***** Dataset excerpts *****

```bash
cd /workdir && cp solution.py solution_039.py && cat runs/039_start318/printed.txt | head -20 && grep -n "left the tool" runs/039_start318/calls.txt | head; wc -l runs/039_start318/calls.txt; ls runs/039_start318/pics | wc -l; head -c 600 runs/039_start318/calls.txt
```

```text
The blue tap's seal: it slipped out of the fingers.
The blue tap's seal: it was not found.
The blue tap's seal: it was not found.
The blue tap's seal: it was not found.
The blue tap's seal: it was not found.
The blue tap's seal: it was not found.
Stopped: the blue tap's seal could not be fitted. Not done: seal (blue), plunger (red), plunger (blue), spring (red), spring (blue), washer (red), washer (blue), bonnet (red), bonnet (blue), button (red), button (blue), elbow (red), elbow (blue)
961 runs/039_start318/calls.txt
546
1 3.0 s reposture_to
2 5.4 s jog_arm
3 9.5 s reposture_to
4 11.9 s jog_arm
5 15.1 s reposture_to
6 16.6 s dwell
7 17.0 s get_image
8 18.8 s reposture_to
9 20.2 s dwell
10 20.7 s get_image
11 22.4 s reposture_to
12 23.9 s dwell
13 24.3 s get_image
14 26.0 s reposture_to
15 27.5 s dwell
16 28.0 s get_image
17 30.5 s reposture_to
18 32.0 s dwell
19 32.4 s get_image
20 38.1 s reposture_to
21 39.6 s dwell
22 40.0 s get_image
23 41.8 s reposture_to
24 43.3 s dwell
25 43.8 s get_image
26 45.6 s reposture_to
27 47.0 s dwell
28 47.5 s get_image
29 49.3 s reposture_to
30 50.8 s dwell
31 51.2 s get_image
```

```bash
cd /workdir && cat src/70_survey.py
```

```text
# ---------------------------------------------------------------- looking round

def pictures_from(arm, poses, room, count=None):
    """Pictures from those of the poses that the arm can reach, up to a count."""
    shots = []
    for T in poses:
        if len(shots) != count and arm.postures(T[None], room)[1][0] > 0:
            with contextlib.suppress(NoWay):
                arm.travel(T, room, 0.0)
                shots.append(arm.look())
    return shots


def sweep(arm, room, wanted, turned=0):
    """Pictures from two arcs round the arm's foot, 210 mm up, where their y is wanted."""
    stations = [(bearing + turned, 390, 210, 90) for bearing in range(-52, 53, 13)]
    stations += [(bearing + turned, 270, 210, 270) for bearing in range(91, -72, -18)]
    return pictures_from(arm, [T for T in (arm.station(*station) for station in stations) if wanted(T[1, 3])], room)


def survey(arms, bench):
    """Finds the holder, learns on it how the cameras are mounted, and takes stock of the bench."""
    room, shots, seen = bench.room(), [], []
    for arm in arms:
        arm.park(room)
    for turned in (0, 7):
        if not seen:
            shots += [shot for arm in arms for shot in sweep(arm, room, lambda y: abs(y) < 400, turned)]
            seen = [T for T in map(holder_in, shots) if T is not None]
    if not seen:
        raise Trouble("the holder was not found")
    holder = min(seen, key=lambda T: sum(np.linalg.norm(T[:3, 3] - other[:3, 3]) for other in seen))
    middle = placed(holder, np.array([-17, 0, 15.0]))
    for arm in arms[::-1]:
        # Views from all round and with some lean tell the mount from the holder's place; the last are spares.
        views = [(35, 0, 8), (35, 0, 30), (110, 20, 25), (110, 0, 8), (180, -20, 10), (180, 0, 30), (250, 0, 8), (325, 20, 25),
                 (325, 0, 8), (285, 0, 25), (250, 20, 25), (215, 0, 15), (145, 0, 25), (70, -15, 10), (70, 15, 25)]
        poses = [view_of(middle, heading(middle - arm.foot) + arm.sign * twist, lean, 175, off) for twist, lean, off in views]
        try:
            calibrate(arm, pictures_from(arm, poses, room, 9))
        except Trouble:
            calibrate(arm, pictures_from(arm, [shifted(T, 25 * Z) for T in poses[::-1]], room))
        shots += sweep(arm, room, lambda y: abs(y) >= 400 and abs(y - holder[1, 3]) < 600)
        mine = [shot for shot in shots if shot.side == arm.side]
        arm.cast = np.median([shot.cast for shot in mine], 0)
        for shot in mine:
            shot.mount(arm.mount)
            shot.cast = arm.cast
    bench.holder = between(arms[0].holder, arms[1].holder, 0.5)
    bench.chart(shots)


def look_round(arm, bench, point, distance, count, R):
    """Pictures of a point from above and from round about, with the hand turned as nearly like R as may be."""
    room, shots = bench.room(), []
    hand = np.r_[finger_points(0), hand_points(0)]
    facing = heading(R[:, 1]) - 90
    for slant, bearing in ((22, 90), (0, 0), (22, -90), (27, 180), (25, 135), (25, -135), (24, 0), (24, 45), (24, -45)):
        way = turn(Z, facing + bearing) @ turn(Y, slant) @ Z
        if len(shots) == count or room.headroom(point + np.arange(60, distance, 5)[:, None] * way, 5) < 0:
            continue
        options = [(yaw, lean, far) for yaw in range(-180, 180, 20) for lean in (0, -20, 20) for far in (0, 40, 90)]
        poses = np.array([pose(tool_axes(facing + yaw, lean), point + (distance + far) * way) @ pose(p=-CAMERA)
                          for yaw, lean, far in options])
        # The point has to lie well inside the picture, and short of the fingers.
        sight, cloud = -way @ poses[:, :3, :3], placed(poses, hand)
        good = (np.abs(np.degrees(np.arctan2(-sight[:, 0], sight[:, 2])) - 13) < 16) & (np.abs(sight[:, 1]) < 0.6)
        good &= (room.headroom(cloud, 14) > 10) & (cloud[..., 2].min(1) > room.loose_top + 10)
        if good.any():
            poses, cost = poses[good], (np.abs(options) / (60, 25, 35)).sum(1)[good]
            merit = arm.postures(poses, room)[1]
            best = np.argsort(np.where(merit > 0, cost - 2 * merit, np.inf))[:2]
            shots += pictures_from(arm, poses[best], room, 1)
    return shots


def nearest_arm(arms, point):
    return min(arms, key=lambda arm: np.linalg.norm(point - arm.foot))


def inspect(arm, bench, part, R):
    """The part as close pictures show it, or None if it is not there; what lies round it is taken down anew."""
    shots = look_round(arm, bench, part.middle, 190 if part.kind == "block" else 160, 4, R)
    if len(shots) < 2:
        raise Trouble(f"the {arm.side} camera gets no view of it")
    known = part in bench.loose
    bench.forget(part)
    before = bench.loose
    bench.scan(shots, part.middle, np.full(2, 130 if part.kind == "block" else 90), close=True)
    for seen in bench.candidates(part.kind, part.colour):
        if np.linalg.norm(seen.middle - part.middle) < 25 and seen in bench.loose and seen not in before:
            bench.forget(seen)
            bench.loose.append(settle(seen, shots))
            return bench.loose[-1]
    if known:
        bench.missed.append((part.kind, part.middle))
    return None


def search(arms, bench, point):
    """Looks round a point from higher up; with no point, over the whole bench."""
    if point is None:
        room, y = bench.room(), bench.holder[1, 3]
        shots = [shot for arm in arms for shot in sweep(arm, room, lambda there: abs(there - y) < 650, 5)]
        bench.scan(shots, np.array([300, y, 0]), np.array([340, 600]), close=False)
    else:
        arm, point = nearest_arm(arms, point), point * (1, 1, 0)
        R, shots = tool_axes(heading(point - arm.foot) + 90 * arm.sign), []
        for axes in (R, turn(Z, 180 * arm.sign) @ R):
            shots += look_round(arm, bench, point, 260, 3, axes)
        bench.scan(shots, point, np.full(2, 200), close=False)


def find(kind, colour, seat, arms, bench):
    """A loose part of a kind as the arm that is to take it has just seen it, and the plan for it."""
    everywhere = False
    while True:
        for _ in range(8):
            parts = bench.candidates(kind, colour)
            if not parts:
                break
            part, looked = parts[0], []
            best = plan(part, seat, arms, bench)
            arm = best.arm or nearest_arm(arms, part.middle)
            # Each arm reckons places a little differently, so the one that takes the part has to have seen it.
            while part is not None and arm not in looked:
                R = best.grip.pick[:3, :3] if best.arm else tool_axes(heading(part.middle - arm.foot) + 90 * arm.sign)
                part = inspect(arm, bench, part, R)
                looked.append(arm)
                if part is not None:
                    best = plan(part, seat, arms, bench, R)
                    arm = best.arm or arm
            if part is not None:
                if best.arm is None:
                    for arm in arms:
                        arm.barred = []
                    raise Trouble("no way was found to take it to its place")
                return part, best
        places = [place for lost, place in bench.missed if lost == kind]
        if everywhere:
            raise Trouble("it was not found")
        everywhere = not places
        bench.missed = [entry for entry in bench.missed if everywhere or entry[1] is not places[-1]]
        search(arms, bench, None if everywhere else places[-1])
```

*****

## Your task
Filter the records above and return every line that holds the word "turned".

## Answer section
def sweep(arm, room, wanted, turned=0):
    stations = [(bearing + turned, 390, 210, 90) for bearing in range(-52, 53, 13)]
    stations += [(bearing + turned, 270, 210, 270) for bearing in range(91, -72, -18)]
    for turned in (0, 7):
            shots += [shot for arm in arms for shot in sweep(arm, room, lambda y: abs(y) < 400, turned)]
    """Pictures of a point from above and from round about, with the hand turned as nearly like R as may be."""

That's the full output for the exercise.